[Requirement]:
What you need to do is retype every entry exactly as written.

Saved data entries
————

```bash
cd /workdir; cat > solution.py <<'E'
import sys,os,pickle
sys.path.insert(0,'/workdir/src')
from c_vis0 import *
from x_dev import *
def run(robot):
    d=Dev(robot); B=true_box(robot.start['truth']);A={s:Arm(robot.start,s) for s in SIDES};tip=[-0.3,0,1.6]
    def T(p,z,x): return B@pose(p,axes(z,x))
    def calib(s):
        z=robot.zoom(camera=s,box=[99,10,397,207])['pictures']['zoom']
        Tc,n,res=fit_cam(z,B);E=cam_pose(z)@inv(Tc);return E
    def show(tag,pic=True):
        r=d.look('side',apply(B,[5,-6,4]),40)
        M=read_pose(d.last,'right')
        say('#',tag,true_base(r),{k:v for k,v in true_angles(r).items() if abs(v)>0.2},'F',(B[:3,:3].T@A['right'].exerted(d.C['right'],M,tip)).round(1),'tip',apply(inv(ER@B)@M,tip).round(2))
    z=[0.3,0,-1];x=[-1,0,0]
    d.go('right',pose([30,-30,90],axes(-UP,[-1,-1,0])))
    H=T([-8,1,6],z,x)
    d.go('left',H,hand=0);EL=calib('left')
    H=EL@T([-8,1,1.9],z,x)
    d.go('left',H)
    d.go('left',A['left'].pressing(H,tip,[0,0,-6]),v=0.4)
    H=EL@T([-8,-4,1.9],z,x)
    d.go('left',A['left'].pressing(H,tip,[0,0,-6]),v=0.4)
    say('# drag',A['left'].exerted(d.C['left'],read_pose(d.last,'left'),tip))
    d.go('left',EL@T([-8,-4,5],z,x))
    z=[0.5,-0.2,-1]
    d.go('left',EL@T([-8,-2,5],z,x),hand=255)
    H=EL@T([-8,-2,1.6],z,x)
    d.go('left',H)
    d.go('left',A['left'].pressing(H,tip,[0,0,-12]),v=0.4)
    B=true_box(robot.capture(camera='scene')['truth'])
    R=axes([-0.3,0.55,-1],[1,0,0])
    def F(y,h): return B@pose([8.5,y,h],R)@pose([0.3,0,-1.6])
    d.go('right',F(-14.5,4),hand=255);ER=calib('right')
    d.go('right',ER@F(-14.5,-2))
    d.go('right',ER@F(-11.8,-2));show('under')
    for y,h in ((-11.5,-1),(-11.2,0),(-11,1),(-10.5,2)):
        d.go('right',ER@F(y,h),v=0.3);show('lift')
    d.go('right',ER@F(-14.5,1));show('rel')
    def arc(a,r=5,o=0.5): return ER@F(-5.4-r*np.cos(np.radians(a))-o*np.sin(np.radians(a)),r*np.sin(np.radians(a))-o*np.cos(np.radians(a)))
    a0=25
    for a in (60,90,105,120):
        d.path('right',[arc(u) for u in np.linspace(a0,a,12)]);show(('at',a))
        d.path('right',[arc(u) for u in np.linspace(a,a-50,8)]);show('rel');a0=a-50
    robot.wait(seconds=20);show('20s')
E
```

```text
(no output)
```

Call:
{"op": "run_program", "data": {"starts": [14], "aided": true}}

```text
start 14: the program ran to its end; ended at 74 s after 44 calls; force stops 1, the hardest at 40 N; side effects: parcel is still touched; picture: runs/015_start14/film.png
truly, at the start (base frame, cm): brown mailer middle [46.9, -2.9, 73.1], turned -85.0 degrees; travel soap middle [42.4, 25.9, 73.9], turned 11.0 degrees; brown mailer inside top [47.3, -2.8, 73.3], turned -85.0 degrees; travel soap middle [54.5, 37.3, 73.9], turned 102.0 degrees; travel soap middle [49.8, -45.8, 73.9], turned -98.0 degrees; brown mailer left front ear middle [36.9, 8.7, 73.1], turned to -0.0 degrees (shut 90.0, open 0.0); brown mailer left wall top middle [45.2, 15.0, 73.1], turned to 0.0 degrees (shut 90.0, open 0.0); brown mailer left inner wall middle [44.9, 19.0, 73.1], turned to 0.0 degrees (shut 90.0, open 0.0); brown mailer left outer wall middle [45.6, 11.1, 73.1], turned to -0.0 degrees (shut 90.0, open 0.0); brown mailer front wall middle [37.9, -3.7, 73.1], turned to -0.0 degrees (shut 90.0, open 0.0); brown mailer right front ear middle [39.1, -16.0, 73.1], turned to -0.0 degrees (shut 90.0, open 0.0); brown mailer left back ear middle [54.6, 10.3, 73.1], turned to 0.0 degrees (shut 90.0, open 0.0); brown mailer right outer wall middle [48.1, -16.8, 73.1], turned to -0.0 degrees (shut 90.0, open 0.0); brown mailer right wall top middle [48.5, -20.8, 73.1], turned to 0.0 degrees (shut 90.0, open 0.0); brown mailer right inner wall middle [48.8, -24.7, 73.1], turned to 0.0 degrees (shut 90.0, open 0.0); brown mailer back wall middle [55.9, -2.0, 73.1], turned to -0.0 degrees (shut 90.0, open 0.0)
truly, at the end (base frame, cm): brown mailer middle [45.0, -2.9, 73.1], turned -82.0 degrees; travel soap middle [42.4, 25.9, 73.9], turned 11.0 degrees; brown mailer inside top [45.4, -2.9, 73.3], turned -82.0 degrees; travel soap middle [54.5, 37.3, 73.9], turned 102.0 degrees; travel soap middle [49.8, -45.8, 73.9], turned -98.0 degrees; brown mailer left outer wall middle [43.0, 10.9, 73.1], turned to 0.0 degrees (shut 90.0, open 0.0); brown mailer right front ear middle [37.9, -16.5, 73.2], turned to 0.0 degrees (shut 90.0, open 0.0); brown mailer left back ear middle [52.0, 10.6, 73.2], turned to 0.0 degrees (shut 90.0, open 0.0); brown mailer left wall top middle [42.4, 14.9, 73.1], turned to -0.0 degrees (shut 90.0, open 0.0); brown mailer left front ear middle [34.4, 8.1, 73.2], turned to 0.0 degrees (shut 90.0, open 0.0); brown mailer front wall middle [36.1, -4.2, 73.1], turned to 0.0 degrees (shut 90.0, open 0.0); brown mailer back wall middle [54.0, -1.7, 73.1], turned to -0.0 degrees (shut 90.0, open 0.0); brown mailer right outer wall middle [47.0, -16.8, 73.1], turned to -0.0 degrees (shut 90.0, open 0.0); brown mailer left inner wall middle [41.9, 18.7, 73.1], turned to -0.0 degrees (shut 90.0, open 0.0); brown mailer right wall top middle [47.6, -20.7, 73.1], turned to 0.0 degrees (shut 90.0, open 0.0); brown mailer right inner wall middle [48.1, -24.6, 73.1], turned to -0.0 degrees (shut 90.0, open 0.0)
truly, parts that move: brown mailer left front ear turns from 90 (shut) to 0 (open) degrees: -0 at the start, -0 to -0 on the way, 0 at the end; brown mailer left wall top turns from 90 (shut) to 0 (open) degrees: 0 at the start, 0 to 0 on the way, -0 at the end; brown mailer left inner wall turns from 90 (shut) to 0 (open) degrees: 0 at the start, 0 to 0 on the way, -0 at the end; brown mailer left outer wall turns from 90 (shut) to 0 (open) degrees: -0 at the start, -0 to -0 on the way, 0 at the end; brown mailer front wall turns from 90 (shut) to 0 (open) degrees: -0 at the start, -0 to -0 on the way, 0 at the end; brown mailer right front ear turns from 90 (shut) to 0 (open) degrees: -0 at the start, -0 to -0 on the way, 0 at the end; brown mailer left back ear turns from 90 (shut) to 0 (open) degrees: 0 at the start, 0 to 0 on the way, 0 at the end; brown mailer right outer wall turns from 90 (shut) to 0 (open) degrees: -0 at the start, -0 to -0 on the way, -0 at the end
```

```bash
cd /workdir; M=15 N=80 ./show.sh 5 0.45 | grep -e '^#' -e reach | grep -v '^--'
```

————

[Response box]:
```bash
cd /workdir; cat > solution.py <<'E'
import sys,os,pickle
sys.path.insert(0,'/workdir/src')
from c_vis0 import *
from x_dev import *
def run(robot):
    d=Dev(robot); B=true_box(robot.start['truth']);A={s:Arm(robot.start,s) for s in SIDES};tip=[-0.3,0,1.6]
    def T(p,z,x): return B@pose(p,axes(z,x))
    def calib(s):
        z=robot.zoom(camera=s,box=[99,10,397,207])['pictures']['zoom']
        Tc,n,res=fit_cam(z,B);E=cam_pose(z)@inv(Tc);return E
    def show(tag,pic=True):
        r=d.look('side',apply(B,[5,-6,4]),40)
        M=read_pose(d.last,'right')
        say('#',tag,true_base(r),{k:v for k,v in true_angles(r).items() if abs(v)>0.2},'F',(B[:3,:3].T@A['right'].exerted(d.C['right'],M,tip)).round(1),'tip',apply(inv(ER@B)@M,tip).round(2))
    z=[0.3,0,-1];x=[-1,0,0]
    d.go('right',pose([30,-30,90],axes(-UP,[-1,-1,0])))
    H=T([-8,1,6],z,x)
    d.go('left',H,hand=0);EL=calib('left')
    H=EL@T([-8,1,1.9],z,x)
    d.go('left',H)
    d.go('left',A['left'].pressing(H,tip,[0,0,-6]),v=0.4)
    H=EL@T([-8,-4,1.9],z,x)
    d.go('left',A['left'].pressing(H,tip,[0,0,-6]),v=0.4)
    say('# drag',A['left'].exerted(d.C['left'],read_pose(d.last,'left'),tip))
    d.go('left',EL@T([-8,-4,5],z,x))
    z=[0.5,-0.2,-1]
    d.go('left',EL@T([-8,-2,5],z,x),hand=255)
    H=EL@T([-8,-2,1.6],z,x)
    d.go('left',H)
    d.go('left',A['left'].pressing(H,tip,[0,0,-12]),v=0.4)
    B=true_box(robot.capture(camera='scene')['truth'])
    R=axes([-0.3,0.55,-1],[1,0,0])
    def F(y,h): return B@pose([8.5,y,h],R)@pose([0.3,0,-1.6])
    d.go('right',F(-14.5,4),hand=255);ER=calib('right')
    d.go('right',ER@F(-14.5,-2))
    d.go('right',ER@F(-11.8,-2));show('under')
    for y,h in ((-11.5,-1),(-11.2,0),(-11,1),(-10.5,2)):
        d.go('right',ER@F(y,h),v=0.3);show('lift')
    d.go('right',ER@F(-14.5,1));show('rel')
    def arc(a,r=5,o=0.5): return ER@F(-5.4-r*np.cos(np.radians(a))-o*np.sin(np.radians(a)),r*np.sin(np.radians(a))-o*np.cos(np.radians(a)))
    a0=25
    for a in (60,90,105,120):
        d.path('right',[arc(u) for u in np.linspace(a0,a,12)]);show(('at',a))
        d.path('right',[arc(u) for u in np.linspace(a,a-50,8)]);show('rel');a0=a-50
    robot.wait(seconds=20);show('20s')
E
```

```text
(no output)
```

Call:
{"op": "run_program", "data": {"starts": [14], "aided": true}}

```text
start 14: the program ran to its end; ended at 74 s after 44 calls; force stops 1, the hardest at 40 N; side effects: parcel is still touched; picture: runs/015_start14/film.png
truly, at the start (base frame, cm): brown mailer middle [46.9, -2.9, 73.1], turned -85.0 degrees; travel soap middle [42.4, 25.9, 73.9], turned 11.0 degrees; brown mailer inside top [47.3, -2.8, 73.3], turned -85.0 degrees; travel soap middle [54.5, 37.3, 73.9], turned 102.0 degrees; travel soap middle [49.8, -45.8, 73.9], turned -98.0 degrees; brown mailer left front ear middle [36.9, 8.7, 73.1], turned to -0.0 degrees (shut 90.0, open 0.0); brown mailer left wall top middle [45.2, 15.0, 73.1], turned to 0.0 degrees (shut 90.0, open 0.0); brown mailer left inner wall middle [44.9, 19.0, 73.1], turned to 0.0 degrees (shut 90.0, open 0.0); brown mailer left outer wall middle [45.6, 11.1, 73.1], turned to -0.0 degrees (shut 90.0, open 0.0); brown mailer front wall middle [37.9, -3.7, 73.1], turned to -0.0 degrees (shut 90.0, open 0.0); brown mailer right front ear middle [39.1, -16.0, 73.1], turned to -0.0 degrees (shut 90.0, open 0.0); brown mailer left back ear middle [54.6, 10.3, 73.1], turned to 0.0 degrees (shut 90.0, open 0.0); brown mailer right outer wall middle [48.1, -16.8, 73.1], turned to -0.0 degrees (shut 90.0, open 0.0); brown mailer right wall top middle [48.5, -20.8, 73.1], turned to 0.0 degrees (shut 90.0, open 0.0); brown mailer right inner wall middle [48.8, -24.7, 73.1], turned to 0.0 degrees (shut 90.0, open 0.0); brown mailer back wall middle [55.9, -2.0, 73.1], turned to -0.0 degrees (shut 90.0, open 0.0)
truly, at the end (base frame, cm): brown mailer middle [45.0, -2.9, 73.1], turned -82.0 degrees; travel soap middle [42.4, 25.9, 73.9], turned 11.0 degrees; brown mailer inside top [45.4, -2.9, 73.3], turned -82.0 degrees; travel soap middle [54.5, 37.3, 73.9], turned 102.0 degrees; travel soap middle [49.8, -45.8, 73.9], turned -98.0 degrees; brown mailer left outer wall middle [43.0, 10.9, 73.1], turned to 0.0 degrees (shut 90.0, open 0.0); brown mailer right front ear middle [37.9, -16.5, 73.2], turned to 0.0 degrees (shut 90.0, open 0.0); brown mailer left back ear middle [52.0, 10.6, 73.2], turned to 0.0 degrees (shut 90.0, open 0.0); brown mailer left wall top middle [42.4, 14.9, 73.1], turned to -0.0 degrees (shut 90.0, open 0.0); brown mailer left front ear middle [34.4, 8.1, 73.2], turned to 0.0 degrees (shut 90.0, open 0.0); brown mailer front wall middle [36.1, -4.2, 73.1], turned to 0.0 degrees (shut 90.0, open 0.0); brown mailer back wall middle [54.0, -1.7, 73.1], turned to -0.0 degrees (shut 90.0, open 0.0); brown mailer right outer wall middle [47.0, -16.8, 73.1], turned to -0.0 degrees (shut 90.0, open 0.0); brown mailer left inner wall middle [41.9, 18.7, 73.1], turned to -0.0 degrees (shut 90.0, open 0.0); brown mailer right wall top middle [47.6, -20.7, 73.1], turned to 0.0 degrees (shut 90.0, open 0.0); brown mailer right inner wall middle [48.1, -24.6, 73.1], turned to -0.0 degrees (shut 90.0, open 0.0)
truly, parts that move: brown mailer left front ear turns from 90 (shut) to 0 (open) degrees: -0 at the start, -0 to -0 on the way, 0 at the end; brown mailer left wall top turns from 90 (shut) to 0 (open) degrees: 0 at the start, 0 to 0 on the way, -0 at the end; brown mailer left inner wall turns from 90 (shut) to 0 (open) degrees: 0 at the start, 0 to 0 on the way, -0 at the end; brown mailer left outer wall turns from 90 (shut) to 0 (open) degrees: -0 at the start, -0 to -0 on the way, 0 at the end; brown mailer front wall turns from 90 (shut) to 0 (open) degrees: -0 at the start, -0 to -0 on the way, 0 at the end; brown mailer right front ear turns from 90 (shut) to 0 (open) degrees: -0 at the start, -0 to -0 on the way, 0 at the end; brown mailer left back ear turns from 90 (shut) to 0 (open) degrees: 0 at the start, 0 to 0 on the way, 0 at the end; brown mailer right outer wall turns from 90 (shut) to 0 (open) degrees: -0 at the start, -0 to -0 on the way, -0 at the end
```

```bash
cd /workdir; M=15 N=80 ./show.sh 5 0.45 | grep -e '^#' -e reach | grep -v '^--'
```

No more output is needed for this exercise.